Do the false position method really need that there exists only one root inside $[a; b]$?

Question

I'm studying the False Position Method for finding zeroes of real functions and in the book I'm reading the author says that it is required that only one root of $f$ is contained inside the initially guessed interval $[a; b]$.

Is this really the case? I'm asking because I couldn't find another book or reference that states the same, proving why the method fails otherwise.

As far as I can see, this shouldn't be a problem, given that, whatever is the number of roots in $[a; b]$, at each iteration this interval shrinks.

Could you please state the reason why this is either true or false?

OBS: Please, notice that counterexamples for this are functions and intervals that both meet all the criteria required by the method, except for the number of roots inside the interval, and for which the method can't find any of the roots in a finite number of iterations.

Answer 1

One of the criteria requires that you have $f(a) f(b) < 0$.

If we take the function:

$$f(x) = x^2 - \cos^2 x$$

A plot of this function shows two roots as:

Using a different method, there are two roots at $x = \pm 0.73908513321516064166$.

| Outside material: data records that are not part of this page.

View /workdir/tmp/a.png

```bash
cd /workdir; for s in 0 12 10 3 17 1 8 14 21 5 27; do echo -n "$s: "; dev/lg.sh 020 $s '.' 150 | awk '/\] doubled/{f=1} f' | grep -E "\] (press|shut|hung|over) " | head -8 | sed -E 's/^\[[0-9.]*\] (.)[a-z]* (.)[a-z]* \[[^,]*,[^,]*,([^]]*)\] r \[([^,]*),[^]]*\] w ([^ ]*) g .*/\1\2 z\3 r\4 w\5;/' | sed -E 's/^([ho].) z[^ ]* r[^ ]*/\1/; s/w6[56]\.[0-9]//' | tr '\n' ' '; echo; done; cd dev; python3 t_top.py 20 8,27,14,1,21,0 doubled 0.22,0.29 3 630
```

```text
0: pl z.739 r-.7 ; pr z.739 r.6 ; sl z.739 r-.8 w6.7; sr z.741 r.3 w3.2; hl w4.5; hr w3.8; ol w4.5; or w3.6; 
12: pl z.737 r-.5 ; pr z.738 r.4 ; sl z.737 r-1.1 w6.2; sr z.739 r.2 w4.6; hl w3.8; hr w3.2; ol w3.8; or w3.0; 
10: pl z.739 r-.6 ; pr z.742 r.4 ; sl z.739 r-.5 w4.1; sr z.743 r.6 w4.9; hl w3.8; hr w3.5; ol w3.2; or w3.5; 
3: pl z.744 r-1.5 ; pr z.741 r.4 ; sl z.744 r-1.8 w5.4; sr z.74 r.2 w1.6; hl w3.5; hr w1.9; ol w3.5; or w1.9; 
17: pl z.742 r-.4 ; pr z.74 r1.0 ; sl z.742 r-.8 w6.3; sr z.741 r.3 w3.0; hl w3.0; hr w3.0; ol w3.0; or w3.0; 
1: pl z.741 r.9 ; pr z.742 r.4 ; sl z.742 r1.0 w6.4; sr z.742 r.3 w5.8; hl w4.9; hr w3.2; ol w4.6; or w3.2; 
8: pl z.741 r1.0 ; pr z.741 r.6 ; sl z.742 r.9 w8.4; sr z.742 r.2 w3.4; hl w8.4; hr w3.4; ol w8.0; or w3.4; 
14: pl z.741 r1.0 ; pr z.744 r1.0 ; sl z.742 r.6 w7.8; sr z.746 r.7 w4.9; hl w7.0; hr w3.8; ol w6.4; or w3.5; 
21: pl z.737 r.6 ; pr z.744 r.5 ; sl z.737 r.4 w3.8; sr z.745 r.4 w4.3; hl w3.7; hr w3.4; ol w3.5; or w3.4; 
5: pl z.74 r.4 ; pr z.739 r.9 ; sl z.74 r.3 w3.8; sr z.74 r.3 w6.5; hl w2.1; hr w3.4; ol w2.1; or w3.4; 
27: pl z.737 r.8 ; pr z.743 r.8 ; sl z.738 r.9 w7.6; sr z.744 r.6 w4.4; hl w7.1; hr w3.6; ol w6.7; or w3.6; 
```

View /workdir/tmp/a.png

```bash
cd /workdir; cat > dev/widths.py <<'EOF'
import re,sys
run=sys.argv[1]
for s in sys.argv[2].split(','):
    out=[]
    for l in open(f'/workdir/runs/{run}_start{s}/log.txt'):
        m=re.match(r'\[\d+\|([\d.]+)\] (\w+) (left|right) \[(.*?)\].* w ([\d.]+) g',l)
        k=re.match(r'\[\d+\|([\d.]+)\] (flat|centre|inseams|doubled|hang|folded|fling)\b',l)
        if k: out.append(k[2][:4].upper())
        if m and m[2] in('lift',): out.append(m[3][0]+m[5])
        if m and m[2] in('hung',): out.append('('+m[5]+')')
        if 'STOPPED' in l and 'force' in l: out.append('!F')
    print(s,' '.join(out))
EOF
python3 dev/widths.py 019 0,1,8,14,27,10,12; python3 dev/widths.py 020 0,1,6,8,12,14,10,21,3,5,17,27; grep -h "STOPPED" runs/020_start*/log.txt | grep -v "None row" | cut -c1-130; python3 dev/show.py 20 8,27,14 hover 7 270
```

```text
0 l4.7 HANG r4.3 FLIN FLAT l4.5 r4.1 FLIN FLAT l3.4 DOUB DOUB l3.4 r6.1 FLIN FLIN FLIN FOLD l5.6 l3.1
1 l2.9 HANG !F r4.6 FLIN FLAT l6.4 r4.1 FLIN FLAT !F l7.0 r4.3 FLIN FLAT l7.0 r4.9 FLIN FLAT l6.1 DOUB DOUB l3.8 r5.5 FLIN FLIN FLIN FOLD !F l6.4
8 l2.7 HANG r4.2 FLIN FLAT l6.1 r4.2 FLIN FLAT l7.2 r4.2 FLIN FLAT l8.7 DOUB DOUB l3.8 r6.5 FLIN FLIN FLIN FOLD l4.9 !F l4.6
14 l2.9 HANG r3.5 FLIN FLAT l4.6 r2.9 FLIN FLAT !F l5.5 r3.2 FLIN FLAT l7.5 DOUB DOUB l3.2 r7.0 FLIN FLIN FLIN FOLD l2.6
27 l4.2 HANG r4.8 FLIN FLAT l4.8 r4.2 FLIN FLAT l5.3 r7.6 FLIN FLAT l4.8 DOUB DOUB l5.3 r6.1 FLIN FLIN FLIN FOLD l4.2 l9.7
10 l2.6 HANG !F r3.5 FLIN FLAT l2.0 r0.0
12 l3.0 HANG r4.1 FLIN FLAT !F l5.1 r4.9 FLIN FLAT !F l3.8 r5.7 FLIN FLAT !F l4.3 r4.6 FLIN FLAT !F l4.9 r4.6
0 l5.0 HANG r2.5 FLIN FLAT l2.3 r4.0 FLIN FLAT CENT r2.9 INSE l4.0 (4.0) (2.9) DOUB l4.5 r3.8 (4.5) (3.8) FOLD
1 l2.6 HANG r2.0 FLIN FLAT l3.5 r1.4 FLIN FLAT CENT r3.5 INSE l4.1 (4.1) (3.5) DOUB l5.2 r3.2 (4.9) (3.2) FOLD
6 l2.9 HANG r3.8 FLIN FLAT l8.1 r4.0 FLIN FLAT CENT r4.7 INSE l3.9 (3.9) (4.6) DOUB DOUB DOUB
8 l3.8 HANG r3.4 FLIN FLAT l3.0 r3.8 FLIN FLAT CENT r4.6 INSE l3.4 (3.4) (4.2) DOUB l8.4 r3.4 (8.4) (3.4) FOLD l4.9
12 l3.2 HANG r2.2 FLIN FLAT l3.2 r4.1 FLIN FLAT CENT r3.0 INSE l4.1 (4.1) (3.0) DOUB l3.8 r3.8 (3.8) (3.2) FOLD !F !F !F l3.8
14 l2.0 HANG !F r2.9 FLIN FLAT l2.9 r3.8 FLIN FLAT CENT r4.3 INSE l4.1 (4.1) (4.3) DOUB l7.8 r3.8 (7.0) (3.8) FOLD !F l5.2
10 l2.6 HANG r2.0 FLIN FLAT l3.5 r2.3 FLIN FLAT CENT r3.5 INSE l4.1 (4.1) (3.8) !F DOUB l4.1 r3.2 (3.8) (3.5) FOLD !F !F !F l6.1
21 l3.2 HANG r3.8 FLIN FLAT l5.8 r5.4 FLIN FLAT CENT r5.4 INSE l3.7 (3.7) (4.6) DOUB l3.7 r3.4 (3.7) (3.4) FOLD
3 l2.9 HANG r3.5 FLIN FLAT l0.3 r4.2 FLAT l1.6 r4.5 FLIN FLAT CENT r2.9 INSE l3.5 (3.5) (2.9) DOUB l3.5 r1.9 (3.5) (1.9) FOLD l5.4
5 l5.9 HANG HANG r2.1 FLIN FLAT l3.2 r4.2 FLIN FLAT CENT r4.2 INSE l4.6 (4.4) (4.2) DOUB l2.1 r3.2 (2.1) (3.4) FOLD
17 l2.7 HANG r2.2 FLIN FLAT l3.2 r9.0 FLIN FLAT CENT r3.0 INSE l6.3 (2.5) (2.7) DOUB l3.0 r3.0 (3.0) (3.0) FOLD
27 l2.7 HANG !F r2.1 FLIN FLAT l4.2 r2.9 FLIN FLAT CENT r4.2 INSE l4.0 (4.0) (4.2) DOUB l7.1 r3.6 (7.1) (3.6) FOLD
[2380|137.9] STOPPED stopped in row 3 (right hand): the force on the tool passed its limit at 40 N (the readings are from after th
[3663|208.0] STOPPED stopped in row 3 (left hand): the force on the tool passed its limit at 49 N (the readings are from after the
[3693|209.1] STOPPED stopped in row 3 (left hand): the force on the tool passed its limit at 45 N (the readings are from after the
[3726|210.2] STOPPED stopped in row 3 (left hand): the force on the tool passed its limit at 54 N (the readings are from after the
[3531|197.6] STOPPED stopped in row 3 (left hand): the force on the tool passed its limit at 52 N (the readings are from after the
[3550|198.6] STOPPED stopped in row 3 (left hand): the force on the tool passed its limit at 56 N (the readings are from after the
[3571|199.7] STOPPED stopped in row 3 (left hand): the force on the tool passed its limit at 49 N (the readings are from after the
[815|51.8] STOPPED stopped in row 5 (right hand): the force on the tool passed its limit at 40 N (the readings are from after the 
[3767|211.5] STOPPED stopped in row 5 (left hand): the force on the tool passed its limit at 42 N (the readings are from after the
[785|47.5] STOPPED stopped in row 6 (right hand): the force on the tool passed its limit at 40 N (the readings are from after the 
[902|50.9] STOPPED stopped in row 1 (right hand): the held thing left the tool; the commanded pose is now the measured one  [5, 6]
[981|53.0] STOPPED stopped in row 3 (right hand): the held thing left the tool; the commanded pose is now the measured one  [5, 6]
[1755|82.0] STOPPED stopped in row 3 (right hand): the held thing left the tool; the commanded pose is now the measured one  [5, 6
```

If we use the False Position Method to meet that initial criteria, we could choose:

• $a = -\dfrac{1}{2}, b = \dfrac{3}{2}$, and we converge in on the positive root of $0.739085133215160641$.
• $a = -2, b = 0$, and we converge in on the negative root of $-0.73908513321516064$.

What do you notice about the choice of the interval? For example, can you choose $(a, b) = (-2, 2)$?

Reading what the author is saying means that you choose ranges for a single root at a time as this method can only find one root at a time.

Does this answer your question?

Update

The question is asking if there is more than one root within an interval, will the method still work?

As an example, we will take $f(x) = \cos x$ and use $(a, b) = (\pi/4, (11 \pi)/4)$. A plot of the $f(x)$ over this range shows:

As can clearly be seen in the plot, there are in fact three roots over this range and we $f(a) > 0$, $f(b) < 0$.

When we apply the False Position Method, it does indeed converge (in two steps) to the root $x = 4.71238898038468988$. The reason is that this method is finding find the x-intercept of the straight line connected by two points $((a,f(a), (b, f(b))$. We can depict this graphically as:

In this analysis, you can see the x-intercept is that root found by the algorithm. So, there is no problem in finding a root. The trouble is that unless you do a similar analysis, you would not be sure apriori to which root, unless you do the algorithm. Other methods have similar problems, but they still work as advertised.

I think the author is trying to point out that if you are trying to find a root within an interval and there are multiple roots, you might not get the correct one and you should use whatever is at your disposal to narrow the range down to a single root.

You should also compare and contrast the pros and cons of this method when compared to things like the Secant Method.